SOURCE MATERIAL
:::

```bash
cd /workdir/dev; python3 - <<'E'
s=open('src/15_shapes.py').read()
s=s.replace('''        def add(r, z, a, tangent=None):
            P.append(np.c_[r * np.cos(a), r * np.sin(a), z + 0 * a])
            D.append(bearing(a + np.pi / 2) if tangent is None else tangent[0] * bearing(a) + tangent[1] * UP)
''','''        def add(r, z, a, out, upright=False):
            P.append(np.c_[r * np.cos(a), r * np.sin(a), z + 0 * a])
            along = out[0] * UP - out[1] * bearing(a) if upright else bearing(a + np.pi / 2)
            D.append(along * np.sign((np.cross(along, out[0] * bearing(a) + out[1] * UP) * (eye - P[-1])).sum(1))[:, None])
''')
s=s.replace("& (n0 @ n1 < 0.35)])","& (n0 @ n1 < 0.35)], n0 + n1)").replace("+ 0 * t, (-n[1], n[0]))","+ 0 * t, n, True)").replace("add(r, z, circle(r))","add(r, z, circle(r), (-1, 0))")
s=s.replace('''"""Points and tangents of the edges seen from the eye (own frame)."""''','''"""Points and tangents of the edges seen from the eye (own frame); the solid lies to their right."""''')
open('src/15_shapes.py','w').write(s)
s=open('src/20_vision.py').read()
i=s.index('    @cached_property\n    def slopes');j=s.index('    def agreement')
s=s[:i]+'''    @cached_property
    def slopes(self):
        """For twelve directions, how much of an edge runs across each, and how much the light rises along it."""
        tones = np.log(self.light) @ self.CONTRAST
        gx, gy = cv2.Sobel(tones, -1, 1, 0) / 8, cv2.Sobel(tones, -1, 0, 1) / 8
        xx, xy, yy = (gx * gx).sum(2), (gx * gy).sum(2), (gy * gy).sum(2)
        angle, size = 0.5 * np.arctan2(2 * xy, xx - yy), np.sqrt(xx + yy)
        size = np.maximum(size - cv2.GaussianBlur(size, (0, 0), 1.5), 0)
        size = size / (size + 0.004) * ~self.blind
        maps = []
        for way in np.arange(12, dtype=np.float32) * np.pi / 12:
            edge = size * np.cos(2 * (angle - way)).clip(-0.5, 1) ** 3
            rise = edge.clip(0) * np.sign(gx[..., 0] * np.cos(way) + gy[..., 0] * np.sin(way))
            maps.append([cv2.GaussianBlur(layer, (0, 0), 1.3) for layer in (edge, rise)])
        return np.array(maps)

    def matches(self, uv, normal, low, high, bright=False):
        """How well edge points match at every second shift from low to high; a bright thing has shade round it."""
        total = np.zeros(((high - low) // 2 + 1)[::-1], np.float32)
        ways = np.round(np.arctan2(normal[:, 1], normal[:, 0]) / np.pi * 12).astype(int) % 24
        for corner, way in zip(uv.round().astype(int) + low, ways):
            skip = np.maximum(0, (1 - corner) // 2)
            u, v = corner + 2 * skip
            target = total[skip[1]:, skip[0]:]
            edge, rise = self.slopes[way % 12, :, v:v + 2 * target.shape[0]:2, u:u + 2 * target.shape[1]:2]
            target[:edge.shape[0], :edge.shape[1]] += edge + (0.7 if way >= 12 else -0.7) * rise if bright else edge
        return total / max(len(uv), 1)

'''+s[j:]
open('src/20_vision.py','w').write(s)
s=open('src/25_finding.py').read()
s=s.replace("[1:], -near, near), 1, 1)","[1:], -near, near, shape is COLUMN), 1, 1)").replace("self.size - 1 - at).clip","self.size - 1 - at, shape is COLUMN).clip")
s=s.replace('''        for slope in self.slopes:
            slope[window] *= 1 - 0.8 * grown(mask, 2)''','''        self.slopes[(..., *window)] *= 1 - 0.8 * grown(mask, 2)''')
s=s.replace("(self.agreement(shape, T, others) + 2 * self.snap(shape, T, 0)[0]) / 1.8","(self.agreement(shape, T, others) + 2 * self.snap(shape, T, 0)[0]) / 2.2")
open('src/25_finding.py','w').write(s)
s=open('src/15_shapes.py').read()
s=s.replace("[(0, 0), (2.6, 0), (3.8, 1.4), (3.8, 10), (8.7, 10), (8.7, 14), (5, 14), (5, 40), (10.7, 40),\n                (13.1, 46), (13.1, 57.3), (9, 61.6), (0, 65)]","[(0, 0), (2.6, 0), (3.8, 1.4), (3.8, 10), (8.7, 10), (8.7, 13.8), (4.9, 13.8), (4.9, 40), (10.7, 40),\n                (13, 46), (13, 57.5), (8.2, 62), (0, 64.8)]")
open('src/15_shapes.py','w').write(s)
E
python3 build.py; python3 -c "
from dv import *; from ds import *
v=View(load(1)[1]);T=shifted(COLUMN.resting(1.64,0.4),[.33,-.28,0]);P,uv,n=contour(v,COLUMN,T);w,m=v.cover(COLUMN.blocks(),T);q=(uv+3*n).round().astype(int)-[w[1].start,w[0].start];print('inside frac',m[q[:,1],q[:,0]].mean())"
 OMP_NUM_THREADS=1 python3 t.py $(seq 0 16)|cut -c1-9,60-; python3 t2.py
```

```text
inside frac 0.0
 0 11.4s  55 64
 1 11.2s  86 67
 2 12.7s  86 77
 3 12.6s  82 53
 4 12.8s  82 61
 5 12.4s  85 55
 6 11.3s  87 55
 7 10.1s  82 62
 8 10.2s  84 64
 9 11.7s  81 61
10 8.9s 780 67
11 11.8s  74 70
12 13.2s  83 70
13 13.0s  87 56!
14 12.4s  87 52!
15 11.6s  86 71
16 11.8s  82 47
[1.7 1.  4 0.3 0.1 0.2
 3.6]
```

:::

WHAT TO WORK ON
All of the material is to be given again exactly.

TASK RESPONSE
```bash
cd /workdir/dev; python3 - <<'E'
s=open('src/15_shapes.py').read()
s=s.replace('''        def add(r, z, a, tangent=None):
            P.append(np.c_[r * np.cos(a), r * np.sin(a), z + 0 * a])
            D.append(bearing(a + np.pi / 2) if tangent is None else tangent[0] * bearing(a) + tangent[1] * UP)
''','''        def add(r, z, a, out, upright=False):
            P.append(np.c_[r * np.cos(a), r * np.sin(a), z + 0 * a])
            along = out[0] * UP - out[1] * bearing(a) if upright else bearing(a + np.pi / 2)
            D.append(along * np.sign((np.cross(along, out[0] * bearing(a) + out[1] * UP) * (eye - P[-1])).sum(1))[:, None])
''')
s=s.replace("& (n0 @ n1 < 0.35)])","& (n0 @ n1 < 0.35)], n0 + n1)").replace("+ 0 * t, (-n[1], n[0]))","+ 0 * t, n, True)").replace("add(r, z, circle(r))","add(r, z, circle(r), (-1, 0))")
s=s.replace('''"""Points and tangents of the edges seen from the eye (own frame)."""''','''"""Points and tangents of the edges seen from the eye (own frame); the solid lies to their right."""''')
open('src/15_shapes.py','w').write(s)
s=open('src/20_vision.py').read()
i=s.index('    @cached_property\n    def slopes');j=s.index('    def agreement')
s=s[:i]+'''    @cached_property
    def slopes(self):
        """For twelve directions, how much of an edge runs across each, and how much the light rises along it."""
        tones = np.log(self.light) @ self.CONTRAST
        gx, gy = cv2.Sobel(tones, -1, 1, 0) / 8, cv2.Sobel(tones, -1, 0, 1) / 8
        xx, xy, yy = (gx * gx).sum(2), (gx * gy).sum(2), (gy * gy).sum(2)
        angle, size = 0.5 * np.arctan2(2 * xy, xx - yy), np.sqrt(xx + yy)
        size = np.maximum(size - cv2.GaussianBlur(size, (0, 0), 1.5), 0)
        size = size / (size + 0.004) * ~self.blind
        maps = []
        for way in np.arange(12, dtype=np.float32) * np.pi / 12:
            edge = size * np.cos(2 * (angle - way)).clip(-0.5, 1) ** 3
            rise = edge.clip(0) * np.sign(gx[..., 0] * np.cos(way) + gy[..., 0] * np.sin(way))
            maps.append([cv2.GaussianBlur(layer, (0, 0), 1.3) for layer in (edge, rise)])
        return np.array(maps)

    def matches(self, uv, normal, low, high, bright=False):
        """How well edge points match at every second shift from low to high; a bright thing has shade round it."""
        total = np.zeros(((high - low) // 2 + 1)[::-1], np.float32)
        ways = np.round(np.arctan2(normal[:, 1], normal[:, 0]) / np.pi * 12).astype(int) % 24
        for corner, way in zip(uv.round().astype(int) + low, ways):
            skip = np.maximum(0, (1 - corner) // 2)
            u, v = corner + 2 * skip
            target = total[skip[1]:, skip[0]:]
            edge, rise = self.slopes[way % 12, :, v:v + 2 * target.shape[0]:2, u:u + 2 * target.shape[1]:2]
            target[:edge.shape[0], :edge.shape[1]] += edge + (0.7 if way >= 12 else -0.7) * rise if bright else edge
        return total / max(len(uv), 1)

'''+s[j:]
open('src/20_vision.py','w').write(s)
s=open('src/25_finding.py').read()
s=s.replace("[1:], -near, near), 1, 1)","[1:], -near, near, shape is COLUMN), 1, 1)").replace("self.size - 1 - at).clip","self.size - 1 - at, shape is COLUMN).clip")
s=s.replace('''        for slope in self.slopes:
            slope[window] *= 1 - 0.8 * grown(mask, 2)''','''        self.slopes[(..., *window)] *= 1 - 0.8 * grown(mask, 2)''')
s=s.replace("(self.agreement(shape, T, others) + 2 * self.snap(shape, T, 0)[0]) / 1.8","(self.agreement(shape, T, others) + 2 * self.snap(shape, T, 0)[0]) / 2.2")
open('src/25_finding.py','w').write(s)
s=open('src/15_shapes.py').read()
s=s.replace("[(0, 0), (2.6, 0), (3.8, 1.4), (3.8, 10), (8.7, 10), (8.7, 14), (5, 14), (5, 40), (10.7, 40),\n                (13.1, 46), (13.1, 57.3), (9, 61.6), (0, 65)]","[(0, 0), (2.6, 0), (3.8, 1.4), (3.8, 10), (8.7, 10), (8.7, 13.8), (4.9, 13.8), (4.9, 40), (10.7, 40),\n                (13, 46), (13, 57.5), (8.2, 62), (0, 64.8)]")
open('src/15_shapes.py','w').write(s)
E
python3 build.py; python3 -c "
from dv import *; from ds import *
v=View(load(1)[1]);T=shifted(COLUMN.resting(1.64,0.4),[.33,-.28,0]);P,uv,n=contour(v,COLUMN,T);w,m=v.cover(COLUMN.blocks(),T);q=(uv+3*n).round().astype(int)-[w[1].start,w[0].start];print('inside frac',m[q[:,1],q[:,0]].mean())"
 OMP_NUM_THREADS=1 python3 t.py $(seq 0 16)|cut -c1-9,60-; python3 t2.py
```

```text
inside frac 0.0
 0 11.4s  55 64
 1 11.2s  86 67
 2 12.7s  86 77
 3 12.6s  82 53
 4 12.8s  82 61
 5 12.4s  85 55
 6 11.3s  87 55
 7 10.1s  82 62
 8 10.2s  84 64
 9 11.7s  81 61
10 8.9s 780 67
11 11.8s  74 70
12 13.2s  83 70
13 13.0s  87 56!
14 12.4s  87 52!
15 11.6s  86 71
16 11.8s  82 47
[1.7 1.  4 0.3 0.1 0.2
 3.6]
```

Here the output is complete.